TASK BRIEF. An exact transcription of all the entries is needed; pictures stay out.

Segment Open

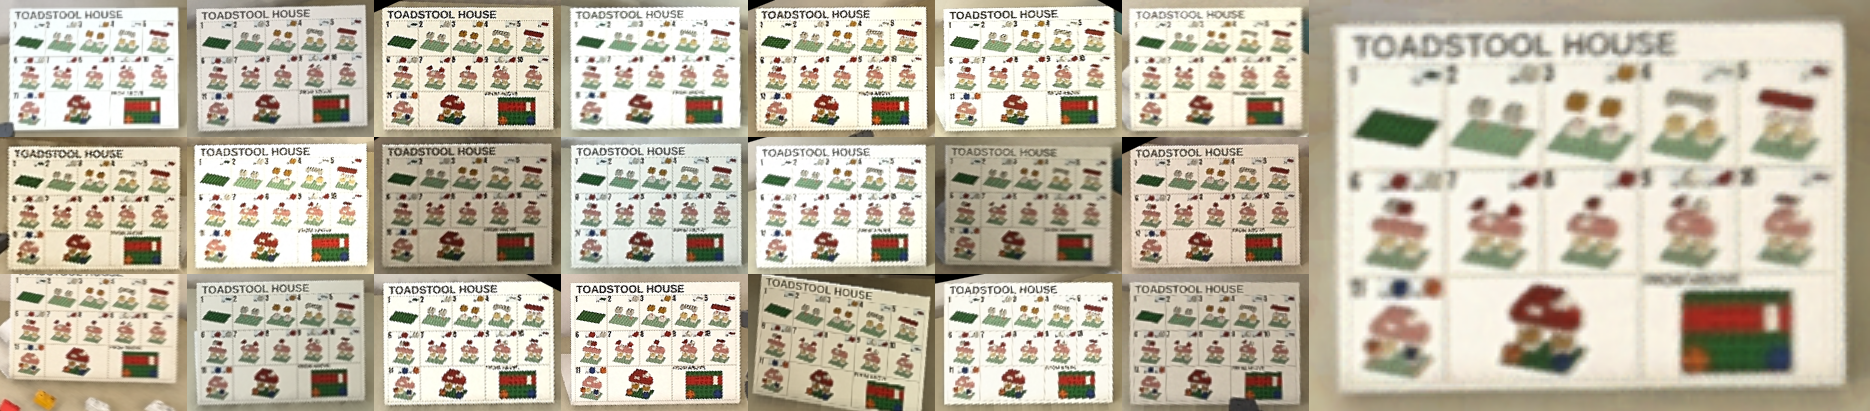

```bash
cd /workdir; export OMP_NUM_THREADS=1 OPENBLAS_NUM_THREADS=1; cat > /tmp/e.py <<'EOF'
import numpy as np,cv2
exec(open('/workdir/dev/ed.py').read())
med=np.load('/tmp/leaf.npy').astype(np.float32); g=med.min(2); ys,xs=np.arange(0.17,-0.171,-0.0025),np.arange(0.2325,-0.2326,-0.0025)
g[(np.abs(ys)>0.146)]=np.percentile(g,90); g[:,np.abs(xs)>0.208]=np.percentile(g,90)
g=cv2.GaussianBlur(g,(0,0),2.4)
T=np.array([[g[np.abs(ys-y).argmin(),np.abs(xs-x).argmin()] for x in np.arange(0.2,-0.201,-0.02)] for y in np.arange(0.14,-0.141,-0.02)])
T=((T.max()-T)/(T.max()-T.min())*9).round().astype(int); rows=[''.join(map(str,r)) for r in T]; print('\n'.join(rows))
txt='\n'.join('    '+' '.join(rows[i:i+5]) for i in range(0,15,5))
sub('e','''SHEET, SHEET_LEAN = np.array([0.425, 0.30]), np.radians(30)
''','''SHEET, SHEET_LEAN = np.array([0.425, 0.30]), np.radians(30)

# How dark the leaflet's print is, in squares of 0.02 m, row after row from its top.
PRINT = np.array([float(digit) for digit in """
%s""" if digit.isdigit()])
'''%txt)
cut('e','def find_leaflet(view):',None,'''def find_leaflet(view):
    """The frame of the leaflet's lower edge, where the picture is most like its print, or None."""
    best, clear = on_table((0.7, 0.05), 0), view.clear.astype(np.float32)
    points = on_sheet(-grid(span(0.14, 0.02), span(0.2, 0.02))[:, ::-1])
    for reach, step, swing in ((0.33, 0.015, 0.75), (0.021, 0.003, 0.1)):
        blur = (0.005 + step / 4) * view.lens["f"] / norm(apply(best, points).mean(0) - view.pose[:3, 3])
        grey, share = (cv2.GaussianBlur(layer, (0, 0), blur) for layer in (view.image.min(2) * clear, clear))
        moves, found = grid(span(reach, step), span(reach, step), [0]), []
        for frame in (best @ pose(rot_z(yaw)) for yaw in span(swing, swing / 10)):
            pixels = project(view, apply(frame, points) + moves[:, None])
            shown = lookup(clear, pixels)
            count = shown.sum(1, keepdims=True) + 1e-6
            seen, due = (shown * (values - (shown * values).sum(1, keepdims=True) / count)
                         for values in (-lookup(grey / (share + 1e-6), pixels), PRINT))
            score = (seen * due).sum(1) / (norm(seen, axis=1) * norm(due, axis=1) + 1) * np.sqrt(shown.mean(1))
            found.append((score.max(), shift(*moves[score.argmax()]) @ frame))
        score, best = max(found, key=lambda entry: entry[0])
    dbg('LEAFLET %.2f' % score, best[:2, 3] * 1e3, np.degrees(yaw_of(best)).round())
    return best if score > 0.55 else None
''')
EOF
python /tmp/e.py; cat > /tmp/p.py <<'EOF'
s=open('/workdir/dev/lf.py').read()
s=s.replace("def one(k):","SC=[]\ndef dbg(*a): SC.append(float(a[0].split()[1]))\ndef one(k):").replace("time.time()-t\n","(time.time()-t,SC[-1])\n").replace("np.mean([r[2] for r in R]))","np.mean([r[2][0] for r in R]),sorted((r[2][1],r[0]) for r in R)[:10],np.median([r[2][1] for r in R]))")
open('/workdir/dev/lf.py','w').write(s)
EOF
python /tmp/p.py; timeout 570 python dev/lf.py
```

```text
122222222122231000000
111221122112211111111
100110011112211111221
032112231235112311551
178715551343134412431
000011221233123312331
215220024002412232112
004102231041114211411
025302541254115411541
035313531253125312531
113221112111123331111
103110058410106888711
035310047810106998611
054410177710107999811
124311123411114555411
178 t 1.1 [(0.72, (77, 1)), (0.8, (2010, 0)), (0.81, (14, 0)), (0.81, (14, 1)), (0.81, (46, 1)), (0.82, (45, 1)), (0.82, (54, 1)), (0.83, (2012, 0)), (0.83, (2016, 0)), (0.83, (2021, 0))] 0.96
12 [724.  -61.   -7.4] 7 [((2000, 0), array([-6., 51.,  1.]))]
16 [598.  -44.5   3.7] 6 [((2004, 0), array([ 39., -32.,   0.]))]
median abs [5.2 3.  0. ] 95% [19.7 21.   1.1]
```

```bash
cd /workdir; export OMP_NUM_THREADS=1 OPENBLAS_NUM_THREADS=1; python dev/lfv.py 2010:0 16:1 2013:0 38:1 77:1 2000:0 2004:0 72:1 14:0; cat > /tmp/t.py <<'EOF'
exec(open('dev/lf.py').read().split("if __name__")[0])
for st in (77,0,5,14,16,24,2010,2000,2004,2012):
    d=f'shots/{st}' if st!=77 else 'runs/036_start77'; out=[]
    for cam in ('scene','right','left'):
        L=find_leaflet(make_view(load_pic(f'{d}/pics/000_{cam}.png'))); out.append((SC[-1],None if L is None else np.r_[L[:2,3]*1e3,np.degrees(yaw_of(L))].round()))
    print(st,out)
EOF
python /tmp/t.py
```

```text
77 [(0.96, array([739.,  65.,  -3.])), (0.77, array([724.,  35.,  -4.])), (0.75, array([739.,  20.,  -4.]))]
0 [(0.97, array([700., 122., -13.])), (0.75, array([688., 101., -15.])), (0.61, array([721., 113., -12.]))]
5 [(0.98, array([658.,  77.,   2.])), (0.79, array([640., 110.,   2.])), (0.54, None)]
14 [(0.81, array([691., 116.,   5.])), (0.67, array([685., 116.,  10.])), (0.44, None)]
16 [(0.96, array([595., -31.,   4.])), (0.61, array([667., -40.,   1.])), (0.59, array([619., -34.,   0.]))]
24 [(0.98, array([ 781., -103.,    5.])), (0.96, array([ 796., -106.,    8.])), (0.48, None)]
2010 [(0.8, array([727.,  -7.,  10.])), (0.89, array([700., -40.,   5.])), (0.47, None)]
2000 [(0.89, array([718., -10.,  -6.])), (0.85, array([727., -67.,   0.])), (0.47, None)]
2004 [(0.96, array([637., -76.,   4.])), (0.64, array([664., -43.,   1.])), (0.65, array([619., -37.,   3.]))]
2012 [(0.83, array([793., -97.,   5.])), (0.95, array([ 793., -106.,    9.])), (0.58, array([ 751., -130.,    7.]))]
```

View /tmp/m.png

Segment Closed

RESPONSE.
```bash
cd /workdir; export OMP_NUM_THREADS=1 OPENBLAS_NUM_THREADS=1; cat > /tmp/e.py <<'EOF'
import numpy as np,cv2
exec(open('/workdir/dev/ed.py').read())
med=np.load('/tmp/leaf.npy').astype(np.float32); g=med.min(2); ys,xs=np.arange(0.17,-0.171,-0.0025),np.arange(0.2325,-0.2326,-0.0025)
g[(np.abs(ys)>0.146)]=np.percentile(g,90); g[:,np.abs(xs)>0.208]=np.percentile(g,90)
g=cv2.GaussianBlur(g,(0,0),2.4)
T=np.array([[g[np.abs(ys-y).argmin(),np.abs(xs-x).argmin()] for x in np.arange(0.2,-0.201,-0.02)] for y in np.arange(0.14,-0.141,-0.02)])
T=((T.max()-T)/(T.max()-T.min())*9).round().astype(int); rows=[''.join(map(str,r)) for r in T]; print('\n'.join(rows))
txt='\n'.join('    '+' '.join(rows[i:i+5]) for i in range(0,15,5))
sub('e','''SHEET, SHEET_LEAN = np.array([0.425, 0.30]), np.radians(30)
''','''SHEET, SHEET_LEAN = np.array([0.425, 0.30]), np.radians(30)

# How dark the leaflet's print is, in squares of 0.02 m, row after row from its top.
PRINT = np.array([float(digit) for digit in """
%s""" if digit.isdigit()])
'''%txt)
cut('e','def find_leaflet(view):',None,'''def find_leaflet(view):
    """The frame of the leaflet's lower edge, where the picture is most like its print, or None."""
    best, clear = on_table((0.7, 0.05), 0), view.clear.astype(np.float32)
    points = on_sheet(-grid(span(0.14, 0.02), span(0.2, 0.02))[:, ::-1])
    for reach, step, swing in ((0.33, 0.015, 0.75), (0.021, 0.003, 0.1)):
        blur = (0.005 + step / 4) * view.lens["f"] / norm(apply(best, points).mean(0) - view.pose[:3, 3])
        grey, share = (cv2.GaussianBlur(layer, (0, 0), blur) for layer in (view.image.min(2) * clear, clear))
        moves, found = grid(span(reach, step), span(reach, step), [0]), []
        for frame in (best @ pose(rot_z(yaw)) for yaw in span(swing, swing / 10)):
            pixels = project(view, apply(frame, points) + moves[:, None])
            shown = lookup(clear, pixels)
            count = shown.sum(1, keepdims=True) + 1e-6
            seen, due = (shown * (values - (shown * values).sum(1, keepdims=True) / count)
                         for values in (-lookup(grey / (share + 1e-6), pixels), PRINT))
            score = (seen * due).sum(1) / (norm(seen, axis=1) * norm(due, axis=1) + 1) * np.sqrt(shown.mean(1))
            found.append((score.max(), shift(*moves[score.argmax()]) @ frame))
        score, best = max(found, key=lambda entry: entry[0])
    dbg('LEAFLET %.2f' % score, best[:2, 3] * 1e3, np.degrees(yaw_of(best)).round())
    return best if score > 0.55 else None
''')
EOF
python /tmp/e.py; cat > /tmp/p.py <<'EOF'
s=open('/workdir/dev/lf.py').read()
s=s.replace("def one(k):","SC=[]\ndef dbg(*a): SC.append(float(a[0].split()[1]))\ndef one(k):").replace("time.time()-t\n","(time.time()-t,SC[-1])\n").replace("np.mean([r[2] for r in R]))","np.mean([r[2][0] for r in R]),sorted((r[2][1],r[0]) for r in R)[:10],np.median([r[2][1] for r in R]))")
open('/workdir/dev/lf.py','w').write(s)
EOF
python /tmp/p.py; timeout 570 python dev/lf.py
```

```text
122222222122231000000
111221122112211111111
100110011112211111221
032112231235112311551
178715551343134412431
000011221233123312331
215220024002412232112
004102231041114211411
025302541254115411541
035313531253125312531
113221112111123331111
103110058410106888711
035310047810106998611
054410177710107999811
124311123411114555411
178 t 1.1 [(0.72, (77, 1)), (0.8, (2010, 0)), (0.81, (14, 0)), (0.81, (14, 1)), (0.81, (46, 1)), (0.82, (45, 1)), (0.82, (54, 1)), (0.83, (2012, 0)), (0.83, (2016, 0)), (0.83, (2021, 0))] 0.96
12 [724.  -61.   -7.4] 7 [((2000, 0), array([-6., 51.,  1.]))]
16 [598.  -44.5   3.7] 6 [((2004, 0), array([ 39., -32.,   0.]))]
median abs [5.2 3.  0. ] 95% [19.7 21.   1.1]
```

```bash
cd /workdir; export OMP_NUM_THREADS=1 OPENBLAS_NUM_THREADS=1; python dev/lfv.py 2010:0 16:1 2013:0 38:1 77:1 2000:0 2004:0 72:1 14:0; cat > /tmp/t.py <<'EOF'
exec(open('dev/lf.py').read().split("if __name__")[0])
for st in (77,0,5,14,16,24,2010,2000,2004,2012):
    d=f'shots/{st}' if st!=77 else 'runs/036_start77'; out=[]
    for cam in ('scene','right','left'):
        L=find_leaflet(make_view(load_pic(f'{d}/pics/000_{cam}.png'))); out.append((SC[-1],None if L is None else np.r_[L[:2,3]*1e3,np.degrees(yaw_of(L))].round()))
    print(st,out)
EOF
python /tmp/t.py
```

```text
77 [(0.96, array([739.,  65.,  -3.])), (0.77, array([724.,  35.,  -4.])), (0.75, array([739.,  20.,  -4.]))]
0 [(0.97, array([700., 122., -13.])), (0.75, array([688., 101., -15.])), (0.61, array([721., 113., -12.]))]
5 [(0.98, array([658.,  77.,   2.])), (0.79, array([640., 110.,   2.])), (0.54, None)]
14 [(0.81, array([691., 116.,   5.])), (0.67, array([685., 116.,  10.])), (0.44, None)]
16 [(0.96, array([595., -31.,   4.])), (0.61, array([667., -40.,   1.])), (0.59, array([619., -34.,   0.]))]
24 [(0.98, array([ 781., -103.,    5.])), (0.96, array([ 796., -106.,    8.])), (0.48, None)]
2010 [(0.8, array([727.,  -7.,  10.])), (0.89, array([700., -40.,   5.])), (0.47, None)]
2000 [(0.89, array([718., -10.,  -6.])), (0.85, array([727., -67.,   0.])), (0.47, None)]
2004 [(0.96, array([637., -76.,   4.])), (0.64, array([664., -43.,   1.])), (0.65, array([619., -37.,   3.]))]
2012 [(0.83, array([793., -97.,   5.])), (0.95, array([ 793., -106.,    9.])), (0.58, array([ 751., -130.,    7.]))]
```

View /tmp/m.png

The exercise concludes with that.